You figured out that I had a typo where I renamed f() to snoop(). If you're
interested in how Julia deals with types, and you may not be, forget the
weird function-on-the-right thing, and take a look at code_lowered() and
code_typed().
Most of the bug you found happens during a call to typeintersect, which
finds the common subtype of two given types. First look at normal
operation. The call happens twice, once in the definition of the type
test{T}, when T is a TypeVar, and once when T is an Int.
julia> T=TypeVar(:T, true)
julia> h()=typeintersect(NTuple{T,Int},(Int,Int))
julia> g()=typeintersect(NTuple{2,Int},(Int,Int))
What you found, we'll call f().
julia> f()=typeintersect(NTuple{Float64,Int},(Int,Int))

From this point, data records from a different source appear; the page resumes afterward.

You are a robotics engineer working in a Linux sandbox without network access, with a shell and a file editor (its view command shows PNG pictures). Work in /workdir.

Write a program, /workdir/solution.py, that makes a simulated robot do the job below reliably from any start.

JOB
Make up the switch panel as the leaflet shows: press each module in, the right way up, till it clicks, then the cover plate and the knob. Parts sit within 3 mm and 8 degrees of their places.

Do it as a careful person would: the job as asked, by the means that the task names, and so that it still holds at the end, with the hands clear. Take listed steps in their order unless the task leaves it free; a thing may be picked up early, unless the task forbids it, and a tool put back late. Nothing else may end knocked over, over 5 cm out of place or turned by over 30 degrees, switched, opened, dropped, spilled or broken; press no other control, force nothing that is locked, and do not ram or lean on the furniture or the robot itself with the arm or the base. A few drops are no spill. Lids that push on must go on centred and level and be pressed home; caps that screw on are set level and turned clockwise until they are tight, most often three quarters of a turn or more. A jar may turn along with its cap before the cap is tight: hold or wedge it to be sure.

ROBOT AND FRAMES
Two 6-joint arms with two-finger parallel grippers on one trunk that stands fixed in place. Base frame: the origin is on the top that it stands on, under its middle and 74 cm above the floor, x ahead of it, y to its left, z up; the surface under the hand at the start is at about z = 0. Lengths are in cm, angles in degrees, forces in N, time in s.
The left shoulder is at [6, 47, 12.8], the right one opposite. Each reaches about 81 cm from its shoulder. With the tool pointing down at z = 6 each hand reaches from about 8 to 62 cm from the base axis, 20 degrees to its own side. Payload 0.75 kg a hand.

Now, for each of these, look at code_lowered() and code_typed(), and you'll
see that substitution happens at earlier steps when there isn't a TypeVar.
julia> code_lowered(f,())
julia> code_typed(f,())
julia> code_llvm(f, ())
NTuple is a strange beast. It isn't a TypeConstructor, such as you would
form with "typealias IntDict{V} Dict{Int,V}". It isn't a normal parametric
type either, because it compares with a tuple, but when it becomes a tuple
depends on when you ask.
In short, my suggested fix was dead wrong and breaks hoards of unit tests.